Midden, Rossbehy, Co. Kerry
Co. Kerry |
Settlement Sites
Beneath more than a metre of sand on the eastern flank of Rossbehy Spit, a compact spread of shells and scorched earth preserves the remnants of meals eaten long ago.
A midden, essentially a refuse deposit left by people who gathered and cooked shellfish at the shoreline, this one measures just under nine metres by less than four, and averages only twenty centimetres in depth. Small as that sounds, it contains a considerable record: two distinct areas of burning, evidenced by blackened sand, fire-shattered stones, and charcoal, suggest repeated use of the site for cooking rather than a single episode of activity. An annular ring and a small number of iron nails recovered from the surface complicate any straightforward reading of the deposit's age, hinting at at least some activity during historical rather than prehistoric times.

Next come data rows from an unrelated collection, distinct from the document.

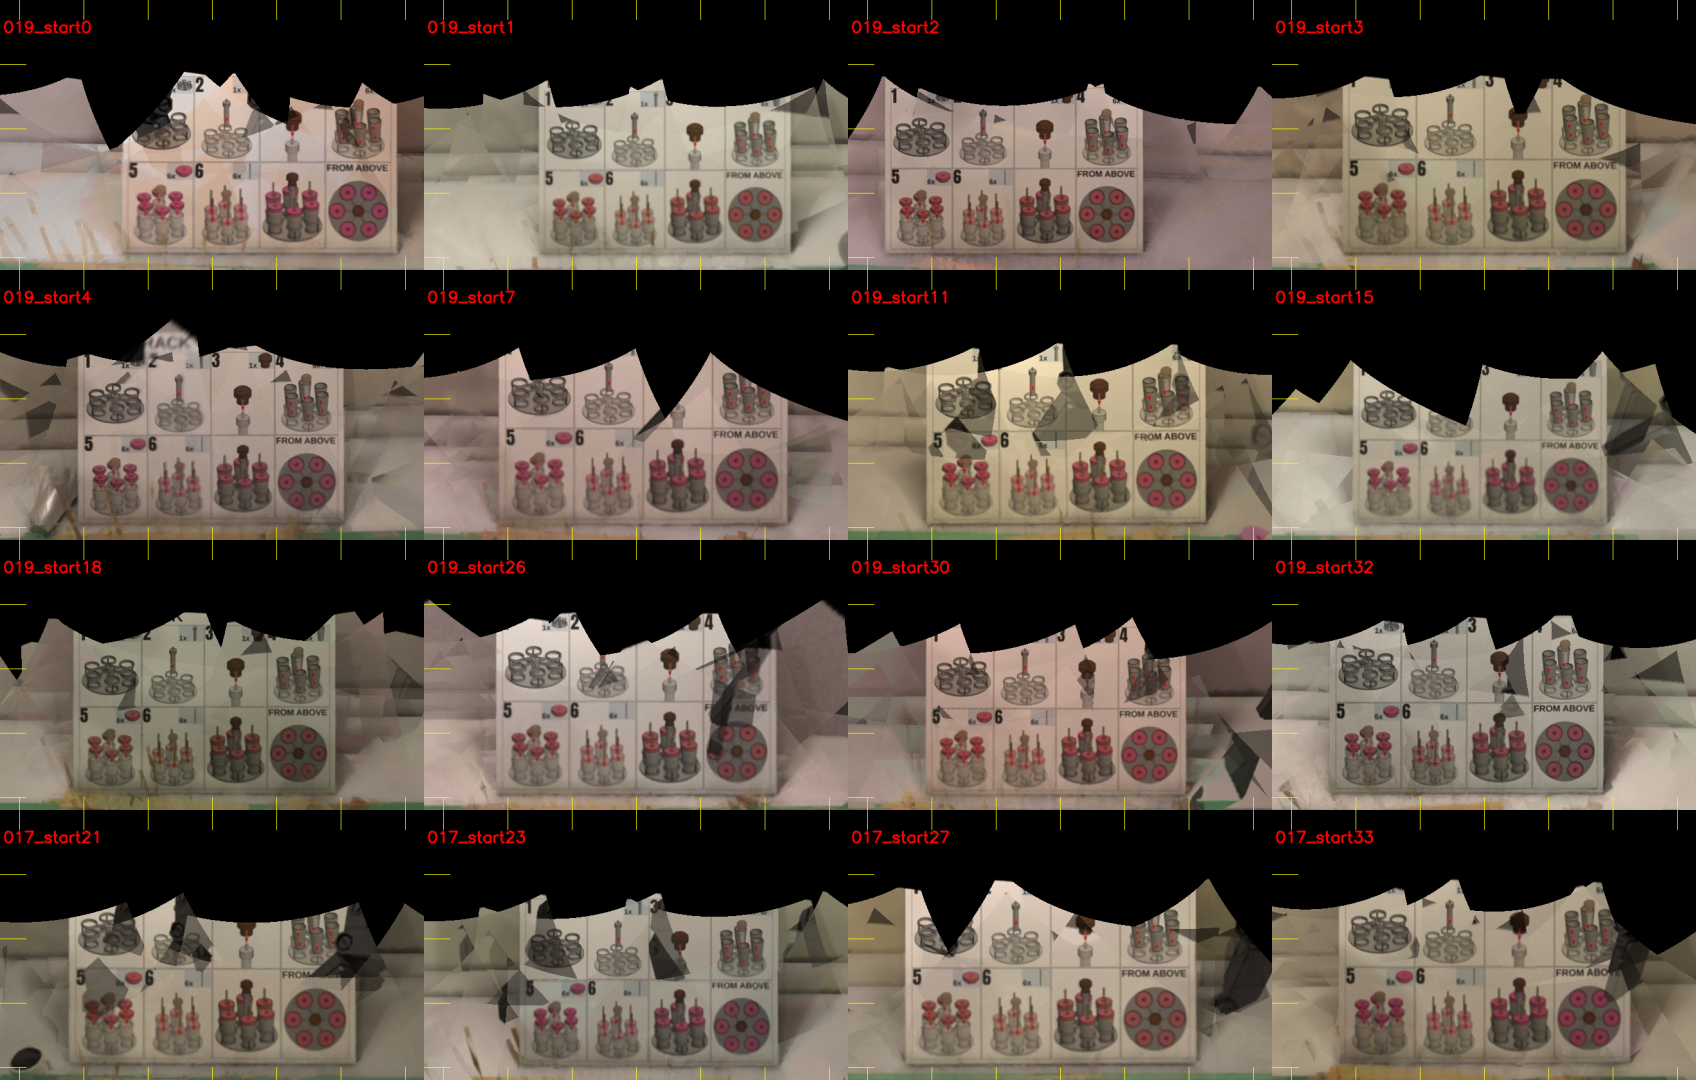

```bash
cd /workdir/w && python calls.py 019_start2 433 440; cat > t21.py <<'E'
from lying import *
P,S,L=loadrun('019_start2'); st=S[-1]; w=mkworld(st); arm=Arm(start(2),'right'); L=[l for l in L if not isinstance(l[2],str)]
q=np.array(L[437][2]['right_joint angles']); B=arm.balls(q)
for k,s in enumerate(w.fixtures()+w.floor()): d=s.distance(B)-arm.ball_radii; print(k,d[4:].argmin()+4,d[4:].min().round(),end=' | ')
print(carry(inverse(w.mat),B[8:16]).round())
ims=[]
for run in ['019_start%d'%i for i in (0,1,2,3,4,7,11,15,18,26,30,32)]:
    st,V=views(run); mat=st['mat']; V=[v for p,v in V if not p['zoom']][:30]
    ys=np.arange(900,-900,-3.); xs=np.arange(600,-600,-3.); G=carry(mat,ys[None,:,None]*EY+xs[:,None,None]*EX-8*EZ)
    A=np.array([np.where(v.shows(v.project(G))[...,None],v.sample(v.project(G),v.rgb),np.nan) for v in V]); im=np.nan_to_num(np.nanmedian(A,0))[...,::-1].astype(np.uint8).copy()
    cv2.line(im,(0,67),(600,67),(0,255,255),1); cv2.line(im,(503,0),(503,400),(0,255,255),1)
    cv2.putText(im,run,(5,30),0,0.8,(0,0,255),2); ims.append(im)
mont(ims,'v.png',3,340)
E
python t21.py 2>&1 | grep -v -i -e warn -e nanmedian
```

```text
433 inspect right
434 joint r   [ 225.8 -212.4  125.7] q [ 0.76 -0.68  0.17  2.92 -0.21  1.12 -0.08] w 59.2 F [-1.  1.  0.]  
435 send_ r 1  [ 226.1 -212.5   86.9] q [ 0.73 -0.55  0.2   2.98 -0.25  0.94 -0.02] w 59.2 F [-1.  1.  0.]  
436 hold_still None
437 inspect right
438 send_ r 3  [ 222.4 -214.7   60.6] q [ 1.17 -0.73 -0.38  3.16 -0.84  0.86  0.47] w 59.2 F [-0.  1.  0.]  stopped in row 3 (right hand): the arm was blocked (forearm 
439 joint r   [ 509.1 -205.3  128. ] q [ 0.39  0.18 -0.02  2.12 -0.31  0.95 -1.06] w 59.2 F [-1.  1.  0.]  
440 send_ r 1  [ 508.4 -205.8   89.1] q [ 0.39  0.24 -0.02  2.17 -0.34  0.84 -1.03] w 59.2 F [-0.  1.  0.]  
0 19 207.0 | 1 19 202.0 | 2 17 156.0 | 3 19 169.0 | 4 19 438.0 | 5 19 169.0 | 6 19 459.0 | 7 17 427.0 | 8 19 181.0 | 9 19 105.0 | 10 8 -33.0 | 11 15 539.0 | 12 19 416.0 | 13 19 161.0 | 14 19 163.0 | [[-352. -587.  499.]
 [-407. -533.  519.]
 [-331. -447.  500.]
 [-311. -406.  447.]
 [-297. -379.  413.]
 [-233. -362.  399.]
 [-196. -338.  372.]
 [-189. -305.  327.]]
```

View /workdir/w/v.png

Rossbehy Spit itself is a striking geographical feature, an irregularly shaped promontory roughly four kilometres long and up to three quarters of a kilometre wide, projecting northwards into Dingle Bay on the Iveragh Peninsula in south Kerry. The midden sits close to the north-western end of a sea-wall that dates to the mid-nineteenth century, which places it in a landscape that was already being managed and engineered within living memory of its exposure. The shellfish content is dominated by cockles, but oysters, mussels, periwinkles, whelks, and barnacles also feature, a mixture that reflects the varied intertidal resources available along this stretch of coastline. Interspersed throughout the deposit are mostly small pebbles, alongside a number of larger, flatter stones averaging roughly twenty by fifteen centimetres, which may have been used as rudimentary cooking surfaces or hearth linings. The deposit lies buried under one and a half metres of accumulated sand dune, which is itself part of what makes the spit archaeologically interesting: the dunes both conceal and, in places, expose what lies beneath, depending on how wind and tide reshape them over time.